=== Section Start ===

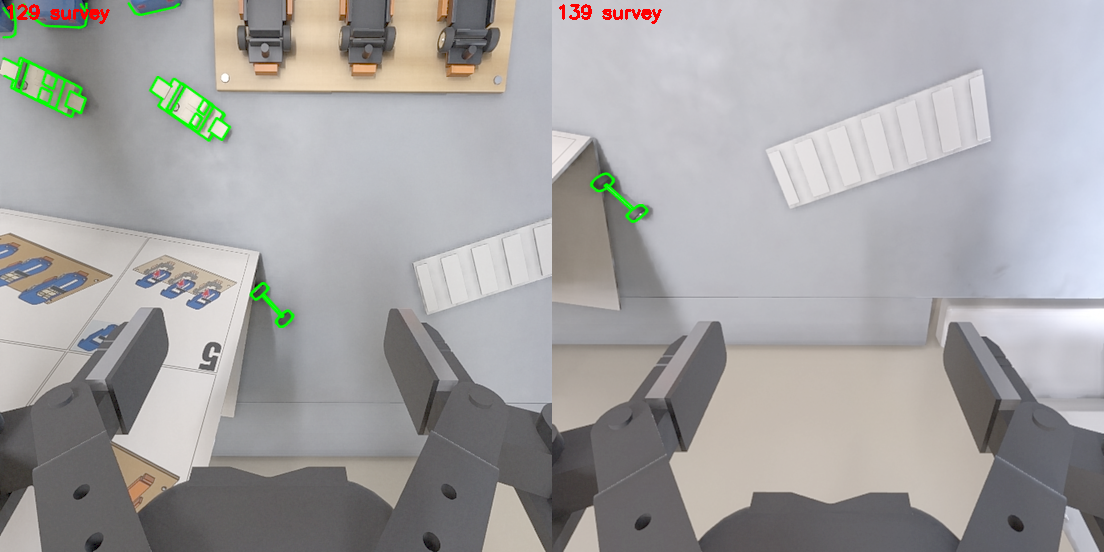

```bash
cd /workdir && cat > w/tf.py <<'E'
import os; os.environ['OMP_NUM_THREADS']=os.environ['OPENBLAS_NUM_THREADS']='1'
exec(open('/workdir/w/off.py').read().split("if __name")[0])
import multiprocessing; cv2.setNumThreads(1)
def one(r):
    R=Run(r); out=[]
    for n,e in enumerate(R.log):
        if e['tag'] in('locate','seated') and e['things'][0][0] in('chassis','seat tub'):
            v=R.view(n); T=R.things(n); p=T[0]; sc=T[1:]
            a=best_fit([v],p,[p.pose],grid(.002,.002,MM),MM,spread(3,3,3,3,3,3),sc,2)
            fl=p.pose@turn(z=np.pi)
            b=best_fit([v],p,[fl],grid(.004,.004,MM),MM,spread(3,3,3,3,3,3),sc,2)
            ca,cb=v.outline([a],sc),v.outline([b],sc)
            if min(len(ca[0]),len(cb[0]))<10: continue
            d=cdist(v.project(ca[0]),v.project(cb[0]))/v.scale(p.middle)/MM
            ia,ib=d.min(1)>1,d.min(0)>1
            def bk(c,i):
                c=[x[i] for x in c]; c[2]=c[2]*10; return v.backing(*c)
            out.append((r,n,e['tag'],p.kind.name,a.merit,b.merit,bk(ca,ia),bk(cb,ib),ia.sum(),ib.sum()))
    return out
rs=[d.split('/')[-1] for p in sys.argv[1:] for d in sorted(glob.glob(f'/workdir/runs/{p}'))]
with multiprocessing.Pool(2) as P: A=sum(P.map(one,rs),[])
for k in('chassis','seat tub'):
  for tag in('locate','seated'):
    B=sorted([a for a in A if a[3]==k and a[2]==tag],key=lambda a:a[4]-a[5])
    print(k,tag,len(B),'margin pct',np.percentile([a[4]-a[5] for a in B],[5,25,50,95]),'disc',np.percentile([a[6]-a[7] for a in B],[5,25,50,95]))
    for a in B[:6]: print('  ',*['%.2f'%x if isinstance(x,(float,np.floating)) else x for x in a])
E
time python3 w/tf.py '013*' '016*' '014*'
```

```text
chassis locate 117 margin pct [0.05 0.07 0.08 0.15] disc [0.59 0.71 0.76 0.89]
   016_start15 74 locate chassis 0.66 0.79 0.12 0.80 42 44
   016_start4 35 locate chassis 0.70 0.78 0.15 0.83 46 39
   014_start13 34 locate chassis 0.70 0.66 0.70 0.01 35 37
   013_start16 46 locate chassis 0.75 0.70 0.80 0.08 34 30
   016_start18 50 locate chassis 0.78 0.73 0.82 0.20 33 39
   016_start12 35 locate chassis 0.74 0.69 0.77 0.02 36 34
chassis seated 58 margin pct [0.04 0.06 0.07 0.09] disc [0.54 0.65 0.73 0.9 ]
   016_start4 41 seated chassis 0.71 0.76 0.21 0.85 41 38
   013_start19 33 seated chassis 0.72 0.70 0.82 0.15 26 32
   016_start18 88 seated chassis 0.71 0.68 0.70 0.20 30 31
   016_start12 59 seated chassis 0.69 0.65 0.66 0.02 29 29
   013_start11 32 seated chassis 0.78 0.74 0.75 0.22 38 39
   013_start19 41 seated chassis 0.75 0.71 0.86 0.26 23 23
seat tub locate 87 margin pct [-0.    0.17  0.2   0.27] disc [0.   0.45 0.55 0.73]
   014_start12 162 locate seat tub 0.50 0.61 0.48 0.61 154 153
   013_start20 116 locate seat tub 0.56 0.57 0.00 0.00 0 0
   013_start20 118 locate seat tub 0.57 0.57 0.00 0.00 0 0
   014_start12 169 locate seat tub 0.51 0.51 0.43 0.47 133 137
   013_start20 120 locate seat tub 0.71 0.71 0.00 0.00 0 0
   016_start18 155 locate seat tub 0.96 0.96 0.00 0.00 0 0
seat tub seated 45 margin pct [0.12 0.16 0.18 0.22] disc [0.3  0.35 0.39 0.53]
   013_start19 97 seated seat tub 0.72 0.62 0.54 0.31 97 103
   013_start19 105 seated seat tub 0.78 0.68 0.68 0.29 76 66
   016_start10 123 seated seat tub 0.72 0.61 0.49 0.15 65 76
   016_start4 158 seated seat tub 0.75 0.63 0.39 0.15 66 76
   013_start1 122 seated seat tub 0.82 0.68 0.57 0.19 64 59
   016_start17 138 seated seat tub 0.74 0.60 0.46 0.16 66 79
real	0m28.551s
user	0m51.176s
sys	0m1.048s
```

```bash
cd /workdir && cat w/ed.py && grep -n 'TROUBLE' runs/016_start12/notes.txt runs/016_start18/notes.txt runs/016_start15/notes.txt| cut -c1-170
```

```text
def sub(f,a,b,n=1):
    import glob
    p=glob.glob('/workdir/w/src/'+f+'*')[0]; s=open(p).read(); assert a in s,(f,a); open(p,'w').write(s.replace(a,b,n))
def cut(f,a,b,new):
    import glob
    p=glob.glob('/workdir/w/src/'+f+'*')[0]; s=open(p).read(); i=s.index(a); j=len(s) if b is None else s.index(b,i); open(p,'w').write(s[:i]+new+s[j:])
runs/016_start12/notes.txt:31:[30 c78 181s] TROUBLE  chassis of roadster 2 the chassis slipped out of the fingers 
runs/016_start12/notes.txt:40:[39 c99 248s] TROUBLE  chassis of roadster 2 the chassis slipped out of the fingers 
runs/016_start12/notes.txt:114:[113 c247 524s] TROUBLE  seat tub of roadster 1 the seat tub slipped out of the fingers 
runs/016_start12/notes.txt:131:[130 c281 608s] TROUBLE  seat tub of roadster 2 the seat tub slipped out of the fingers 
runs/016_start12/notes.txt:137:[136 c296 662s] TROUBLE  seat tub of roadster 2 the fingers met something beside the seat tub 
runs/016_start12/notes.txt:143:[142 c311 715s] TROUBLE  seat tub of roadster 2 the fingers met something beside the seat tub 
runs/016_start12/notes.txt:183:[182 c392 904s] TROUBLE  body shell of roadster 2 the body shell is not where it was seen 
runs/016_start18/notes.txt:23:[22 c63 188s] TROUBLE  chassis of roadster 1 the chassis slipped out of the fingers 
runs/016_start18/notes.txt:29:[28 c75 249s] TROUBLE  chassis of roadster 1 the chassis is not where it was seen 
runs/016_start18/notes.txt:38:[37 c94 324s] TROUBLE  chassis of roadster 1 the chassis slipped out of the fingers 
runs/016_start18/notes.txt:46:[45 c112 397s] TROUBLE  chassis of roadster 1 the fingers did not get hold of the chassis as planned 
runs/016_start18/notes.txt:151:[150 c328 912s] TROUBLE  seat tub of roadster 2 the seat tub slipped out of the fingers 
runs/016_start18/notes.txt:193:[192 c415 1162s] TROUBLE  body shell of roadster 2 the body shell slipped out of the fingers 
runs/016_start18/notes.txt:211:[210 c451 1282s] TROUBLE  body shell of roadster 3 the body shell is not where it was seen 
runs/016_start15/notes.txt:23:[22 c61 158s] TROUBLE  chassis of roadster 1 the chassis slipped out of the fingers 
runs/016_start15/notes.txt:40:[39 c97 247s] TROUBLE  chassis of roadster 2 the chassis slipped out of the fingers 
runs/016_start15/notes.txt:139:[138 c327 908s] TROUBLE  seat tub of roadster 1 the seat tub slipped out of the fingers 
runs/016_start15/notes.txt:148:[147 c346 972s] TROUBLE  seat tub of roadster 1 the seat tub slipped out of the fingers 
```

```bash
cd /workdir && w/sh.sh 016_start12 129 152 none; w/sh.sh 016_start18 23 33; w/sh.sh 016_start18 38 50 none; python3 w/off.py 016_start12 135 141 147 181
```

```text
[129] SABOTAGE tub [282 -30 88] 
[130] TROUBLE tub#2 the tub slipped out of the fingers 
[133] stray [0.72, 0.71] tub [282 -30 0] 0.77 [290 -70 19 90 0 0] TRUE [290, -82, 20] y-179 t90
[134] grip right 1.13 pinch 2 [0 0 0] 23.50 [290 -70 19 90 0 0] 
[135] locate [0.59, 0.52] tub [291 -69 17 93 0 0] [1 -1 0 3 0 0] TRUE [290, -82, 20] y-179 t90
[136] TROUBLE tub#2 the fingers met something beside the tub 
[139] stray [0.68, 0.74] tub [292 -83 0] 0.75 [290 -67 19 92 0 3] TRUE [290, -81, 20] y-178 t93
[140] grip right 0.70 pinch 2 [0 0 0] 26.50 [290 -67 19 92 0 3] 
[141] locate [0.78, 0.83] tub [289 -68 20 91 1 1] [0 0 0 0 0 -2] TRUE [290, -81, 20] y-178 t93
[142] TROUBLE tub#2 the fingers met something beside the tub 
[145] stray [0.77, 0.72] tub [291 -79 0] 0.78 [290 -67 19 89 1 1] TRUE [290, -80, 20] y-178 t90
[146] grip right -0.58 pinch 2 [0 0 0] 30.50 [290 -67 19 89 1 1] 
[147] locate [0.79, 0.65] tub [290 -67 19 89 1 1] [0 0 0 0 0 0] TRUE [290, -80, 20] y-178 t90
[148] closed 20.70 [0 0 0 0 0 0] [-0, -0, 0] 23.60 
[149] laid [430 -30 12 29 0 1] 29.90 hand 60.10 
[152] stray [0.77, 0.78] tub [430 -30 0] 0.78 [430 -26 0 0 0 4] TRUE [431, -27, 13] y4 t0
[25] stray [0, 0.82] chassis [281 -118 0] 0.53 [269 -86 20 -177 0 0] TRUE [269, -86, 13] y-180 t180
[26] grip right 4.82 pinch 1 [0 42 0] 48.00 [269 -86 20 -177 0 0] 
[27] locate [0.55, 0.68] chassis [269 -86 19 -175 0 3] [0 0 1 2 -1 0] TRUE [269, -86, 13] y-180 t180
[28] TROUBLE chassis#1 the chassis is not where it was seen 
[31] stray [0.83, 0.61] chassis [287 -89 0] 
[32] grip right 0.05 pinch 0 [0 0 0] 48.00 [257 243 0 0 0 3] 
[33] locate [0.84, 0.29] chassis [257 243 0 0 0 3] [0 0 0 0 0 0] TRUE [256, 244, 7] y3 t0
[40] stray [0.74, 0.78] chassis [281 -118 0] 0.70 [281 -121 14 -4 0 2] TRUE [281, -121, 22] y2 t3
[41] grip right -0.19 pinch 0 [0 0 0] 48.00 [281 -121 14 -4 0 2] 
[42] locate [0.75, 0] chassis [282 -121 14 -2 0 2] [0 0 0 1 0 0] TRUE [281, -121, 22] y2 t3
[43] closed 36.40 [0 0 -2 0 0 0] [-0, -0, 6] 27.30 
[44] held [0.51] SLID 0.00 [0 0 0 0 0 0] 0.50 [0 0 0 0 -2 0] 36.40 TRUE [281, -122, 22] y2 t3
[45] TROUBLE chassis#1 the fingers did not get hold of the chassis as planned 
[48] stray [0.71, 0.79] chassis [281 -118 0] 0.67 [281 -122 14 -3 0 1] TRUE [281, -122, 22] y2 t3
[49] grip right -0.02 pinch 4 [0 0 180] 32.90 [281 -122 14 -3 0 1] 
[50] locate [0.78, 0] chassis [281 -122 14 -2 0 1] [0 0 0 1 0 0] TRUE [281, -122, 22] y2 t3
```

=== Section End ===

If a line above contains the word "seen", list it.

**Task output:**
runs/016_start12/notes.txt:183:[182 c392 904s] TROUBLE  body shell of roadster 2 the body shell is not where it was seen 
runs/016_start18/notes.txt:29:[28 c75 249s] TROUBLE  chassis of roadster 1 the chassis is not where it was seen 
runs/016_start18/notes.txt:211:[210 c451 1282s] TROUBLE  body shell of roadster 3 the body shell is not where it was seen 
[28] TROUBLE chassis#1 the chassis is not where it was seen 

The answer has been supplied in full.